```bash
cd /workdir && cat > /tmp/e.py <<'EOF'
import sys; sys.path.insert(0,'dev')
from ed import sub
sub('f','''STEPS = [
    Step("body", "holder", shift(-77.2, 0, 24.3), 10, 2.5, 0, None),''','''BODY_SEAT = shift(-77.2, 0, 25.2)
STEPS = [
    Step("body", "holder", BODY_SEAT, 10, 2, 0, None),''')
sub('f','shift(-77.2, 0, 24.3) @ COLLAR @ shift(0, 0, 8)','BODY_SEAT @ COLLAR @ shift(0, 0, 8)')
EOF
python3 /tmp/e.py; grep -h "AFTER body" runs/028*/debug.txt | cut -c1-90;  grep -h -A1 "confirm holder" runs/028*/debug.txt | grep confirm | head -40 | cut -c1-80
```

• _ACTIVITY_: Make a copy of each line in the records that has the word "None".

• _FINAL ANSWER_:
    Step("body", "holder", shift(-77.2, 0, 24.3), 10, 2.5, 0, None),''','''BODY_SEAT = shift(-77.2, 0, 25.2)
    Step("body", "holder", BODY_SEAT, 10, 2, 0, None),''')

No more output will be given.